Because certain expressions in the creeds of the Church are almost unintelligible, or
because some have attempted to prove the doctrine of the Trinity by triangles or by
cloverleaves, this is no reason for denying or questioning the evidence of the Scriptures
to the fact that the Unity of the Godhead is a compound unity (echad), and not an
absolute unity (yachad). It is not our responsibility to demonstrate or to prove; it is our
joy as well as our responsibility simply to believe what God has been pleased to reveal.

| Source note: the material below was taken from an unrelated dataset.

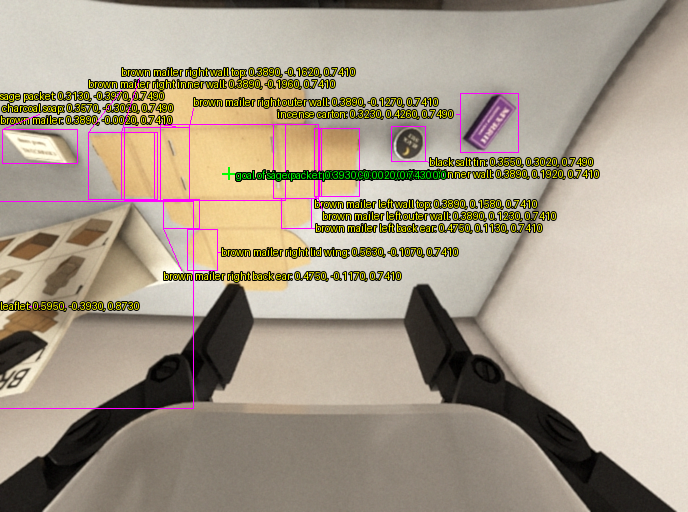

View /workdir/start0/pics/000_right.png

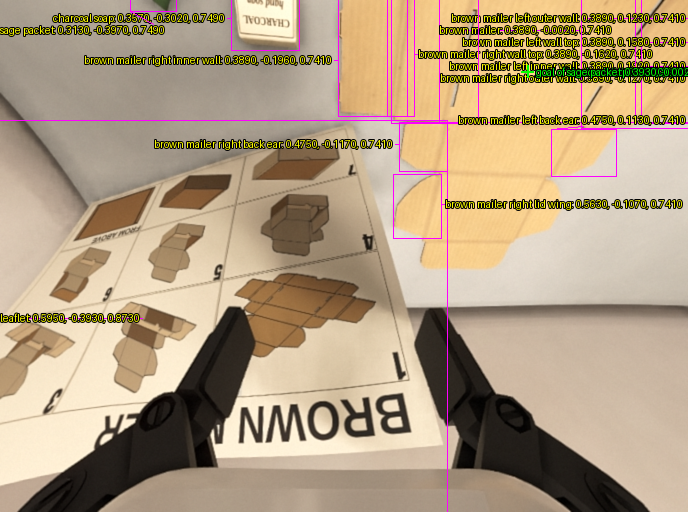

We must defer further comment on Gen. 1: 26 for another article. This paper has
served its purpose if it has established a link between the doctrine set forth in the
preceding article--that the Creator is the Lord, Who in fullness of time became man--
and this initial act of creating the first man in the image and likeness of his Lord.
#10.
Why did God create at all.
pp. 174 - 177
Before developing the underlying idea of this article, it will perhaps be helpful to say
something about the necessity for certain laws of thought, and, in particular, about the
question of "axioms". Even the revealed truth of the Bible would become a mere
sequence of curiously shaped strokes, or varied sounds, apart from grammar, and
grammar presupposes intelligence and the laws of thought. Revelation and reason must,
therefore, go hand in hand, even though we may have to confess that what passes for
human reason may be very far from the truth. A sinless rational being would be obliged
to acknowledge the truth of revelation.
At the foundation of all thought are the first principles that we call "axioms". In
mathematics, for example, an axiom is a self-evident proposition--such as "A straight
line is the shortest distance between two points", or "Things that are equal to the same
thing are equal to one another". Even if an angel from heaven should appear and tells us
that these things were not so, and that, for instance, a curved line was shorter than a
straight one, we should have to deny the very fundamentals of our being to give them up.
Just as there are certain self-evident truths in mathematics, so also in other departments of
thought, there are axioms that are self-evident and need no proof. We leave this point for
the time, but shall return to it later.
The question that we have before us arises out of the opening verse of Scripture:
"In the beginning God created the heavens and the earth" (Gen. 1: 1).